Not everyone working on CPFR is marching in lockstep to the drumbeat of VICS. Significant value can be realized by a partial or modified approach. Even Wal-Mart, which scored the first success in CPFR in a pilot with Warner-Lambert Co. Inc., has subsequently modified its collaborative forecasting and replenishment strategies, which today are conducted through the retailer's proprietary extranet known as RetailLink. PwC Consulting and Hewlett-Packard have created Keychain, a collaborative program that has reduced the high-tech giant's purchase-order cycle time by 50 percent, says Porta.
Abell says it's not always necessary to complete all nine steps of the VICS process, which moves through planning and forecasting to the ultimate goal of collaborative replenishment.
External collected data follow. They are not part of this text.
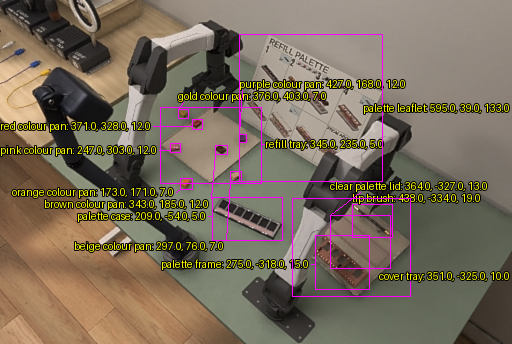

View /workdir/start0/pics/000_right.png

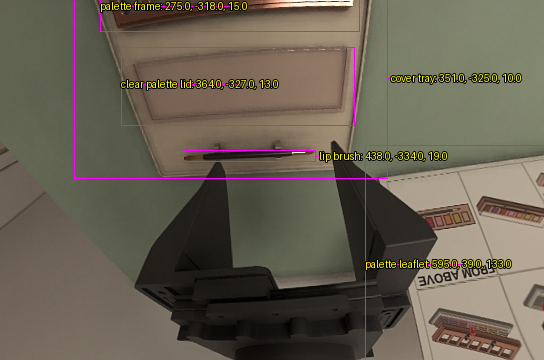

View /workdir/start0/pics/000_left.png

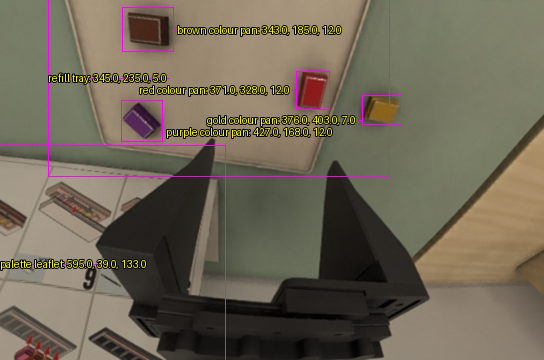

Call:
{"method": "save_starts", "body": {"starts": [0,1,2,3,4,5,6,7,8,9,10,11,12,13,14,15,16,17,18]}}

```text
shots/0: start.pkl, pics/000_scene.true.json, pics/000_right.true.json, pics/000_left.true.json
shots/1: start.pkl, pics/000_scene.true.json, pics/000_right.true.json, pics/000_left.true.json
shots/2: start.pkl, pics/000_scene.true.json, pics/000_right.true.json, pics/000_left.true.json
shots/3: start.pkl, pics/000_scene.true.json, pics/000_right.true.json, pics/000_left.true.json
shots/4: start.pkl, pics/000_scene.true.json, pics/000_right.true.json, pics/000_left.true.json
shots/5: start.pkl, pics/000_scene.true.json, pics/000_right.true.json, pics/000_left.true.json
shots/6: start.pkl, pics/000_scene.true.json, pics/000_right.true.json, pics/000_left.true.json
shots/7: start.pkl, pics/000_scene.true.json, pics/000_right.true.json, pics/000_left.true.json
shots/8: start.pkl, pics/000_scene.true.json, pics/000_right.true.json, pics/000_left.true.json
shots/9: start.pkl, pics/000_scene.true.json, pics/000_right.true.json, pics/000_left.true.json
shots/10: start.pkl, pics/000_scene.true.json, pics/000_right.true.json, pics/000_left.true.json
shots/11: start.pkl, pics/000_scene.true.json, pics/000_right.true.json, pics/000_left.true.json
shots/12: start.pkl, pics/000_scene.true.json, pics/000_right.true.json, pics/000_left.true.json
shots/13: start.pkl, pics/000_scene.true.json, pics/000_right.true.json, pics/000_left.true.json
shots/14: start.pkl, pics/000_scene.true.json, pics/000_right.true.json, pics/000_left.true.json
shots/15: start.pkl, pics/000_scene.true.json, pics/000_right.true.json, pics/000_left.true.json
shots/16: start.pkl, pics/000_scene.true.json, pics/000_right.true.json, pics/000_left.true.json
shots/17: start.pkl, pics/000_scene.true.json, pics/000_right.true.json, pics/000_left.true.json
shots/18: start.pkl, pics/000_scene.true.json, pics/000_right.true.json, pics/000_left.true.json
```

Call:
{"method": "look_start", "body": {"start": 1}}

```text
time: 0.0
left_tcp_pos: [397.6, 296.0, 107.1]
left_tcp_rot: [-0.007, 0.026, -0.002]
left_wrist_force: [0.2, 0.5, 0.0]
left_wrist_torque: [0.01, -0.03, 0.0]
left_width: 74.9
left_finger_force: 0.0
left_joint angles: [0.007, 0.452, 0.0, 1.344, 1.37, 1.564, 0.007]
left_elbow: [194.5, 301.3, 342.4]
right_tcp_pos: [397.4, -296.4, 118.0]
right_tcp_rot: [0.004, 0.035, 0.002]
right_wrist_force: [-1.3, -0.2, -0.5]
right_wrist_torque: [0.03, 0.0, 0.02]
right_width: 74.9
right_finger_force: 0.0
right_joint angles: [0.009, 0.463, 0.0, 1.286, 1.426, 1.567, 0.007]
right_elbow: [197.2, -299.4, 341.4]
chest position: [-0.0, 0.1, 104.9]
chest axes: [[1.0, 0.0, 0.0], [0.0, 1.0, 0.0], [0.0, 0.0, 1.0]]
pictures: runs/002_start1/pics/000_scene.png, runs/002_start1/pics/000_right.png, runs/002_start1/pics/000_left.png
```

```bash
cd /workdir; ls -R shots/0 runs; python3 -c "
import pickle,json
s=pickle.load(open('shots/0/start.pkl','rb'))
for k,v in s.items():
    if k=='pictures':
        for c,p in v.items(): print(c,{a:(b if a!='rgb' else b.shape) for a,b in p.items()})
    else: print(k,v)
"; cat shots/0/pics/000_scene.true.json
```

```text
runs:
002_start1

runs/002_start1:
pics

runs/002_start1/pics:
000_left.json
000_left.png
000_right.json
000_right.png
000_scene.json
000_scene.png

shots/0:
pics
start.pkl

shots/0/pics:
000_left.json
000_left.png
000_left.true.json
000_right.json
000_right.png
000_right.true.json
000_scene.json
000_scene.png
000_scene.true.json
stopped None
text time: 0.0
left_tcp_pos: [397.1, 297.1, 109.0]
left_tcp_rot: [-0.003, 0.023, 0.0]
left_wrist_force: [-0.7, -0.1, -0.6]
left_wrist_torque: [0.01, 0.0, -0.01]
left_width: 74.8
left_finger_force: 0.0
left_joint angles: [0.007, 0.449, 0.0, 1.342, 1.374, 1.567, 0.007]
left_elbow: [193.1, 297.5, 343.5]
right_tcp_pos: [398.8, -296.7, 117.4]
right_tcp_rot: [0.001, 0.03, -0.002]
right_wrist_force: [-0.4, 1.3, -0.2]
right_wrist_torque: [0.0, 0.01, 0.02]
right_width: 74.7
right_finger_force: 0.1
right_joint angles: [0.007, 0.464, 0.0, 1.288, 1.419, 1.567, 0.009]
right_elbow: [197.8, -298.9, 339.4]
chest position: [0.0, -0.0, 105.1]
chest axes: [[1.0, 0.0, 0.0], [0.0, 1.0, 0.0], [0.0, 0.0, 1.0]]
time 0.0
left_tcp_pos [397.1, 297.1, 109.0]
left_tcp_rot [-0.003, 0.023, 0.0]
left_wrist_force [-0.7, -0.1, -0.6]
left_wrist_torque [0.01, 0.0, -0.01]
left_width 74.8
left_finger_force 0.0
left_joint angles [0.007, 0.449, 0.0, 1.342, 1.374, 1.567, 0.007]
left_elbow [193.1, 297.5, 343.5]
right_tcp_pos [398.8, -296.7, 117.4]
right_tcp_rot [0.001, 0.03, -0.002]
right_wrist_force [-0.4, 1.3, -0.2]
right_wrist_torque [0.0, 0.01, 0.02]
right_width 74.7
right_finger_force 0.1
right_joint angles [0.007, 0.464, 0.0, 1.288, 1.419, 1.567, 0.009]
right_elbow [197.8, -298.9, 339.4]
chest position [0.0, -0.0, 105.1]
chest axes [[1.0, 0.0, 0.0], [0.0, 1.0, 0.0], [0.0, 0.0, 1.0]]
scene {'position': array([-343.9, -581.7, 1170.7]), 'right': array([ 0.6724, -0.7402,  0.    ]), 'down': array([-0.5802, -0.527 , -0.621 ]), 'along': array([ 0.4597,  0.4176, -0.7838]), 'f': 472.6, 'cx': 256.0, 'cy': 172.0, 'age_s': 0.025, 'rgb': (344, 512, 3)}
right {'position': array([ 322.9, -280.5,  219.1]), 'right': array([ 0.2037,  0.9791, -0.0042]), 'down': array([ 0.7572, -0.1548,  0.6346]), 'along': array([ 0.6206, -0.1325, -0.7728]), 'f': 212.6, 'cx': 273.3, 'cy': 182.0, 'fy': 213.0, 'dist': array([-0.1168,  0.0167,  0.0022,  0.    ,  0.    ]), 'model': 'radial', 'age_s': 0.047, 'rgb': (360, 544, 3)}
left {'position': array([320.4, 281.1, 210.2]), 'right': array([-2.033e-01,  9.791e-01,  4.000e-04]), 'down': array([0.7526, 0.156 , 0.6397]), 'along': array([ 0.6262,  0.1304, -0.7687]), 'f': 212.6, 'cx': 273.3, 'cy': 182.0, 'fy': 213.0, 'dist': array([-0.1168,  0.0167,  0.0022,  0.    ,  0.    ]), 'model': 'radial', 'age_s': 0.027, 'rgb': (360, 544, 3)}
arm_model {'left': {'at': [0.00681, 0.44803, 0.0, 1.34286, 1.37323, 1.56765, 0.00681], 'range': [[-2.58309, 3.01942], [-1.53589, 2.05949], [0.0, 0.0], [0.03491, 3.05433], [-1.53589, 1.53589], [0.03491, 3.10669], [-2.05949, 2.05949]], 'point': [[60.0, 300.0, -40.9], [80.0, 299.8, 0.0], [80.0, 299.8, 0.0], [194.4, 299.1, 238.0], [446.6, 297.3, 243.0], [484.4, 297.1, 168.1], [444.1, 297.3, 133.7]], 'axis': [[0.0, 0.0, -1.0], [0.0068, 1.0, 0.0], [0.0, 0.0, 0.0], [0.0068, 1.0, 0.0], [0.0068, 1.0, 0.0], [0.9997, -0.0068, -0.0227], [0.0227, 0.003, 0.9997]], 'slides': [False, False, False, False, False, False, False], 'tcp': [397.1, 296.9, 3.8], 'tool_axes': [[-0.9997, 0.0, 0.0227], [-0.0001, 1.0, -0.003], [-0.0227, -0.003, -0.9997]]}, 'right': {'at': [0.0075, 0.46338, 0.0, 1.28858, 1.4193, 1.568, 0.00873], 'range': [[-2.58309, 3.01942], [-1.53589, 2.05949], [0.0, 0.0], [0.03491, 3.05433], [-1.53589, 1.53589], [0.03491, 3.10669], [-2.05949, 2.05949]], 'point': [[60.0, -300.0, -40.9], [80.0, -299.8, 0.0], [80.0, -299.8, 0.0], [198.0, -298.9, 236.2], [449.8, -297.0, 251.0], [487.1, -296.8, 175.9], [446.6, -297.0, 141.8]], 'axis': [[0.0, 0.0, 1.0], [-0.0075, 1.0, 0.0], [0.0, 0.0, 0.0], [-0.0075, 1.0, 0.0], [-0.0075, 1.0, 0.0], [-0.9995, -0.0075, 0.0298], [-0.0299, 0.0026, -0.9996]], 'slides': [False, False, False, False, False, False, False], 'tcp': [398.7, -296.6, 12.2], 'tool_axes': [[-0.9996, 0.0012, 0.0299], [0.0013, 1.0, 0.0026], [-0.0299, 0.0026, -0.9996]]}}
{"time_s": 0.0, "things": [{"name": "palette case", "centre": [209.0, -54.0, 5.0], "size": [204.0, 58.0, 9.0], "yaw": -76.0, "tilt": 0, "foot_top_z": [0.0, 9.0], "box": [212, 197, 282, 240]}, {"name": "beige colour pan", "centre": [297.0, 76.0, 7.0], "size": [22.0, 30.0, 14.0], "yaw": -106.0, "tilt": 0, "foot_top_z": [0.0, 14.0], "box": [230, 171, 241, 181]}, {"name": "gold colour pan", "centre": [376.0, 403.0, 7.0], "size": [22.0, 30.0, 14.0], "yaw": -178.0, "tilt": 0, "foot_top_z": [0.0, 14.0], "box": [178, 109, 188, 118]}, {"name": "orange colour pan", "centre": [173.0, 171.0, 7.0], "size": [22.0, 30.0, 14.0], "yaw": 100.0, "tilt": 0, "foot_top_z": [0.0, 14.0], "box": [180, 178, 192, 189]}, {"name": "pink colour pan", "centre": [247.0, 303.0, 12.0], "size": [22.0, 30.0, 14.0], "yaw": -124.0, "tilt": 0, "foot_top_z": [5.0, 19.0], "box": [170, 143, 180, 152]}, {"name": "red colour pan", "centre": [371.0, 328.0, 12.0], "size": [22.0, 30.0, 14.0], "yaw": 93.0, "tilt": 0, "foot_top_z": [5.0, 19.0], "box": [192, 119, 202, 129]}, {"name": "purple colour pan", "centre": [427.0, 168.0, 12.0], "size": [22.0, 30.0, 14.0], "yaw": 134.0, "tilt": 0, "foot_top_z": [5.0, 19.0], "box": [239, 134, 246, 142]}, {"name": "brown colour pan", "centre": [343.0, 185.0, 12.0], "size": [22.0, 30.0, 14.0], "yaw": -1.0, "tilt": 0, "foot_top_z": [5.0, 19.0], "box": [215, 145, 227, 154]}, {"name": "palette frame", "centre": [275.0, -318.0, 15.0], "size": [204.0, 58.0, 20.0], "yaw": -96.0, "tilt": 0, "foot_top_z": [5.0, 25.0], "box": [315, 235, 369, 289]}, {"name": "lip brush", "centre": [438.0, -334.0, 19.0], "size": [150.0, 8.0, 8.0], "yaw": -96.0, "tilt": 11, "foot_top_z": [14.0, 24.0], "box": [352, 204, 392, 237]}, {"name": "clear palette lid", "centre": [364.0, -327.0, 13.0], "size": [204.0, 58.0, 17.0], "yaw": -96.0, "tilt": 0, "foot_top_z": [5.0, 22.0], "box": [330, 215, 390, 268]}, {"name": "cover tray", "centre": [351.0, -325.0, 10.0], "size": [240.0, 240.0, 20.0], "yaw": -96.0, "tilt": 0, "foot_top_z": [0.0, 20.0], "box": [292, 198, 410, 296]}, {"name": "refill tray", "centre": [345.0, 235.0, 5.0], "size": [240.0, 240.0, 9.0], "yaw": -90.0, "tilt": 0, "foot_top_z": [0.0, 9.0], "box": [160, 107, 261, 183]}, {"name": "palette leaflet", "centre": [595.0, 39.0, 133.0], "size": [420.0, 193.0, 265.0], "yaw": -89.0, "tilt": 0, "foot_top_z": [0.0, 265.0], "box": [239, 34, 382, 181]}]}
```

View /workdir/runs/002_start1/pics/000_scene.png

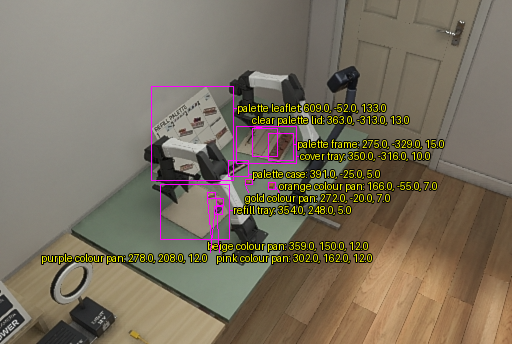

A best practice today might go no further than the fifth or sixth step, involving collaboration on exception items and creation of an order forecast, and some companies have found value in performing as few as two. A number of retailers have skipped straight to the replenishment stages, in an effort to manage their huge collection of SKUs for day-to-day sales. Using CPFR to manage special promotions--one of the main reasons why the process was created in the first place - is further in the future, Abell says.
A company doing best practices today should be able to share and exchange forecasts and sales plans, as well as highlight exceptions, says Jane Hoffer, president and chief executive officer of Prescient. Yet she questions whether the nine-step VICS process is even achievable by most companies. "What was defined in the formal process is too unwieldy for organizations large and small, especially medium to small companies," she says. Some of the biggest users - including those who pioneered CPFR - have found it difficult to scale up from successful but limited pilots.
The classic CPFR model isn't for everyone, Hoffer says. Many have taken a more traditional approach to collaboration, utilizing the internet for their largest clients, and electronic data interchange (EDI) for others. Even phone and fax remain important tools in the struggle to reconcile forecasts and orders between seller and buyer.
What's not at issue is the importance of better collaboration. All agree that companies can reduce inventories and increase sales through systems and processes that enhance communications. But Hoffer disagrees that CPFR is best applied to a wide range of SKUs in day-to-day operations. The greater benefit, she says, lies in collaboration around special events, promotions and production introductions. That's the source of "the greatest disconnect between projections and actual demand."
Four Instead of Nine
Some companies might be intimidated by the very existence of nine separate steps on the road to "true" CPFR. JDA Software Group prefers to address the subject as four core business processes: creation of a front-end agreement, collaborative demand forecasting, order forecasting, and long-range, unconstrained forecasting in support of a sales plan. "The state of the art today is to get all the way through all four phases," says Kevin Stadler, JDA's senior vice president of collaborative solutions.
Rite Aid and Johnson & Johnson have achieved three of the phases, while Ace Hardware and Manco Adhesives, the maker of duct tape, have gone through all four.
After years of development, CPFR's supporters believe the process is nearly ready to take hold throughout the business community. Matchette says companies will need about two more years to complete their pilots. AMR's Abell is a bit more optimistic. "I think you're going to see CPFR take off at the end of next year," he says.